For parents of a premature baby, the joy of giving birth can quickly turn to a rollercoaster of emotions.
Carly is among those mothers, who have been through the journey, with daughter Marigold’s first weeks of life spent at the Neonatal Intensive Care Unit (NICU) of the Women’s and Children’s Hospital after she was born at 25 weeks gestation.
“To have to leave the hospital each night without your baby is heartbreaking,” Carly says.
“But, the care provided by Women’s and Children’s Hospital staff was incredible, and there was a real commitment to ensuring that Goldie was given the opportunity to grow and develop like any other child.”

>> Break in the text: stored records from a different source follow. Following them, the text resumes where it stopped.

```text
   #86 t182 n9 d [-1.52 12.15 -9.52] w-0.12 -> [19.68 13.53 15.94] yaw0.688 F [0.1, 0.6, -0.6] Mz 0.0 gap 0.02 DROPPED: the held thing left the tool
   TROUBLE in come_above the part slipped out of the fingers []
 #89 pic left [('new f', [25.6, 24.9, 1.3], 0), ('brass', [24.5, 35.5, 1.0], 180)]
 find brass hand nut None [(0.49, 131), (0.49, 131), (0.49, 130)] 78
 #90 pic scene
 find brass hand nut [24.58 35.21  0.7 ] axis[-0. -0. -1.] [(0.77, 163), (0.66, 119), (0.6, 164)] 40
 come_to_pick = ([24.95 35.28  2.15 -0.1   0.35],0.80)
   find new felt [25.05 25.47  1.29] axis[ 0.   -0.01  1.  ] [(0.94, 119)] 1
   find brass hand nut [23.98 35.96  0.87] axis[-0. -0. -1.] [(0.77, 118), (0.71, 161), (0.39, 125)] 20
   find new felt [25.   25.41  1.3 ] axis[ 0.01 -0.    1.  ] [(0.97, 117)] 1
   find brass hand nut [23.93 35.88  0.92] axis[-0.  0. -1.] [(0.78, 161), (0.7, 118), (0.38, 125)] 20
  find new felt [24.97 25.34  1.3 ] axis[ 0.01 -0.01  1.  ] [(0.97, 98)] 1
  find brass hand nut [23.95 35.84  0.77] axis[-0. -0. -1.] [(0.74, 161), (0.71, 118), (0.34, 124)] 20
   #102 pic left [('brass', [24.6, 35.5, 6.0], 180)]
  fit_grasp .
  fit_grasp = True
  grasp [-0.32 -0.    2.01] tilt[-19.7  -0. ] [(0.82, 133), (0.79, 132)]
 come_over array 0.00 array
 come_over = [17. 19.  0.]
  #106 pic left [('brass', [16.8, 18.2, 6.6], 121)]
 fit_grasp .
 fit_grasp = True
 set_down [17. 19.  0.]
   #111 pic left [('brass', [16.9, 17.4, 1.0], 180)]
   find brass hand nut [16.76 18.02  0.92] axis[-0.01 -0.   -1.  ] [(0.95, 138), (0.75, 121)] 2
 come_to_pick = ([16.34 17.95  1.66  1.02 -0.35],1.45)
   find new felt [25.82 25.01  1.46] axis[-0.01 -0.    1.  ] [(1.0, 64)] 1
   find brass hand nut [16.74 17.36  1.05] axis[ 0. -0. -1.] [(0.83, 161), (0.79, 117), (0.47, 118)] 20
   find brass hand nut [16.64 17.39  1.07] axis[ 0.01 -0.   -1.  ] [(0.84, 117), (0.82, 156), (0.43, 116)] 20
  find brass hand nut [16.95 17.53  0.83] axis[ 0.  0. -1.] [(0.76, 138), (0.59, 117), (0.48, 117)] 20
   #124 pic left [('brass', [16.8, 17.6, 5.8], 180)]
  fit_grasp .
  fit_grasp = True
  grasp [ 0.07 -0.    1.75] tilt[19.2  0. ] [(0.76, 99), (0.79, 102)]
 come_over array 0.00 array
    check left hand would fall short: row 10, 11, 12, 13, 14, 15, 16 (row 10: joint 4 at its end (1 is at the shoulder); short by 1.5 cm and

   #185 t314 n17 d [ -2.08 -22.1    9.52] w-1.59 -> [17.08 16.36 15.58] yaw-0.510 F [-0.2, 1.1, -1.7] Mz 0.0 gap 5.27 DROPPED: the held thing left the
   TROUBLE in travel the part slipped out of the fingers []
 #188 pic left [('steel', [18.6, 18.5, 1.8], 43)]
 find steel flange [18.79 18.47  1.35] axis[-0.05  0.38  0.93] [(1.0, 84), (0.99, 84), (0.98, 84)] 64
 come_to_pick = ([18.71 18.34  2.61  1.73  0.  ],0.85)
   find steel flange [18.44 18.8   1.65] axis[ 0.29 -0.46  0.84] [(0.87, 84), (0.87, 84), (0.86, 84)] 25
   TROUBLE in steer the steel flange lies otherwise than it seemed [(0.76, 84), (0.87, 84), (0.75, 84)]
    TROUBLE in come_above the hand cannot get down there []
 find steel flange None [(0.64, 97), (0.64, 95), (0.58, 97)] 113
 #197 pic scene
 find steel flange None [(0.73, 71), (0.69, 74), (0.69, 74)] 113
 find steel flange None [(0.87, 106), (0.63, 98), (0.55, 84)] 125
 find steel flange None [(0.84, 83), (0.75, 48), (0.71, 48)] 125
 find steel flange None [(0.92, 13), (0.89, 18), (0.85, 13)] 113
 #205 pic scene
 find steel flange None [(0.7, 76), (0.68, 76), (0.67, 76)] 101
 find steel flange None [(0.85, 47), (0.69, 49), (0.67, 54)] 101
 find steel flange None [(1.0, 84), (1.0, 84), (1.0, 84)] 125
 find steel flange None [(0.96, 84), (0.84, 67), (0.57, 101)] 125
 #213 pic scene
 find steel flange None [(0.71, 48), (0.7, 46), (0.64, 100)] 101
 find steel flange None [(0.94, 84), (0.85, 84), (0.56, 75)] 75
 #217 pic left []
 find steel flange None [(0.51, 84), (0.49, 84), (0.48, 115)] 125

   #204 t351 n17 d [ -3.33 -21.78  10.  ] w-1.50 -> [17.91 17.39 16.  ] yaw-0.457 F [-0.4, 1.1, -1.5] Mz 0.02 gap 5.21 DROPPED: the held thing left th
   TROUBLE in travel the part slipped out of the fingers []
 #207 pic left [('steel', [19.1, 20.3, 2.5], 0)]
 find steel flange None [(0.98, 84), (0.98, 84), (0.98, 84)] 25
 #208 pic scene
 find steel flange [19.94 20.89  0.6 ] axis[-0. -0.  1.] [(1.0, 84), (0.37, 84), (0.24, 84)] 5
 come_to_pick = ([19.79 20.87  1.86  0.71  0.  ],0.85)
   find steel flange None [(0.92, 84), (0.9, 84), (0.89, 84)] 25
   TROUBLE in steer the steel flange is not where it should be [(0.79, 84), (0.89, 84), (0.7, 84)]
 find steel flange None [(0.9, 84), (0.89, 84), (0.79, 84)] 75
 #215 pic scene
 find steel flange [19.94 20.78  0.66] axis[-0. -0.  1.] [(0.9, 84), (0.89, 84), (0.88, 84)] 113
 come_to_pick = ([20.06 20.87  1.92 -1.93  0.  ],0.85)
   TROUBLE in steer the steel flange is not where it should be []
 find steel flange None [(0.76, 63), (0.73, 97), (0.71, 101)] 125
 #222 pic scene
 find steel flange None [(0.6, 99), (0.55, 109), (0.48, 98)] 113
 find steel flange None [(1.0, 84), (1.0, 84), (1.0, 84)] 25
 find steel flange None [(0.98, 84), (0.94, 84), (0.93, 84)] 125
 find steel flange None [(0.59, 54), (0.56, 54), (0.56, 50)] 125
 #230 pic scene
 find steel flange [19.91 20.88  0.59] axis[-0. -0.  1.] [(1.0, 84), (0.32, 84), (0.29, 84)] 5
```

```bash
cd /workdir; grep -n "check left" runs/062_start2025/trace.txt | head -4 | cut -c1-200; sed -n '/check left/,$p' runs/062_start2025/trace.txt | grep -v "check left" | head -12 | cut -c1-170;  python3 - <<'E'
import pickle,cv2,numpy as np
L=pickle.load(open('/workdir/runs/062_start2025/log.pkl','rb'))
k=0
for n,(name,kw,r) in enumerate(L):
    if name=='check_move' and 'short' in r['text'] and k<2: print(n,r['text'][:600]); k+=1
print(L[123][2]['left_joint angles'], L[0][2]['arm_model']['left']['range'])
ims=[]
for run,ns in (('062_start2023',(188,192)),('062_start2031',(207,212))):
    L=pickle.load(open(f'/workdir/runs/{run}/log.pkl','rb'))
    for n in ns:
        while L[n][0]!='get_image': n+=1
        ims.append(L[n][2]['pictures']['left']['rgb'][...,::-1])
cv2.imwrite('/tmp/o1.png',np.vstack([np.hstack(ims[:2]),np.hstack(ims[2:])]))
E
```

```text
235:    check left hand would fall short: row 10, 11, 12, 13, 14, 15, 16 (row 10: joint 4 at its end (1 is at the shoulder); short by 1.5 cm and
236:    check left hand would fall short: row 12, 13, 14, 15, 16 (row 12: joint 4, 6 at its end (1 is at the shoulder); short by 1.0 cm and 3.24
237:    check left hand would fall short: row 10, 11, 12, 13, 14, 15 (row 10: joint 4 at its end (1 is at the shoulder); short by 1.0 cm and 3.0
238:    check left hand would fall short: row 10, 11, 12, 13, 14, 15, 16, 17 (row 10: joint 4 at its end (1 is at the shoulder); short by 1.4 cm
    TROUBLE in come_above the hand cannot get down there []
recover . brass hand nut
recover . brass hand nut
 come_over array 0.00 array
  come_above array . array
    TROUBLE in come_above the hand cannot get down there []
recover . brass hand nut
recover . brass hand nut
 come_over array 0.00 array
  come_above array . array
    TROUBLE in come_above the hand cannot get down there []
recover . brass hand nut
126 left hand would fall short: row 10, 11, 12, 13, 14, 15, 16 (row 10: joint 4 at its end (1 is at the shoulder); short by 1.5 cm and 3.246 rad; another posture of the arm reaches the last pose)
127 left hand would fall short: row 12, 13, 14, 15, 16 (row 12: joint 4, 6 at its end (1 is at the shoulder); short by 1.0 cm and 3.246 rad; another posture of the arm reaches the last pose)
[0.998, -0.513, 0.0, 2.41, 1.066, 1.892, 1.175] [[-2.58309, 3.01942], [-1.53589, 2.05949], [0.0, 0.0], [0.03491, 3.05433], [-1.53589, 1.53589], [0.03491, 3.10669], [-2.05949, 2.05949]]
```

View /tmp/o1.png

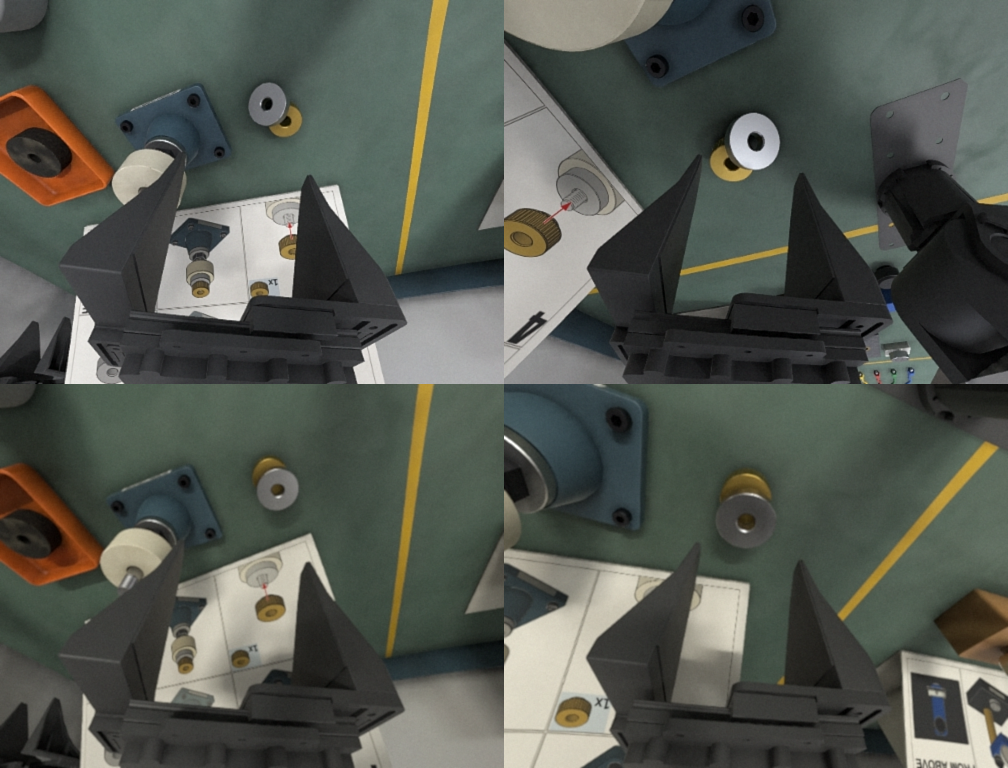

This included encouraging regular skin-to-skin contact aka kangaroo care (see below for more information on Kangaroo Care) between Goldie and her mum and dad, reading to her and setting up FaceTime calls with her big sister at home.
“The NICU team became like our family, with the hours of listening and being a shoulder to cry on or to share a joyous moment when Goldie hit a milestone,” Carly said.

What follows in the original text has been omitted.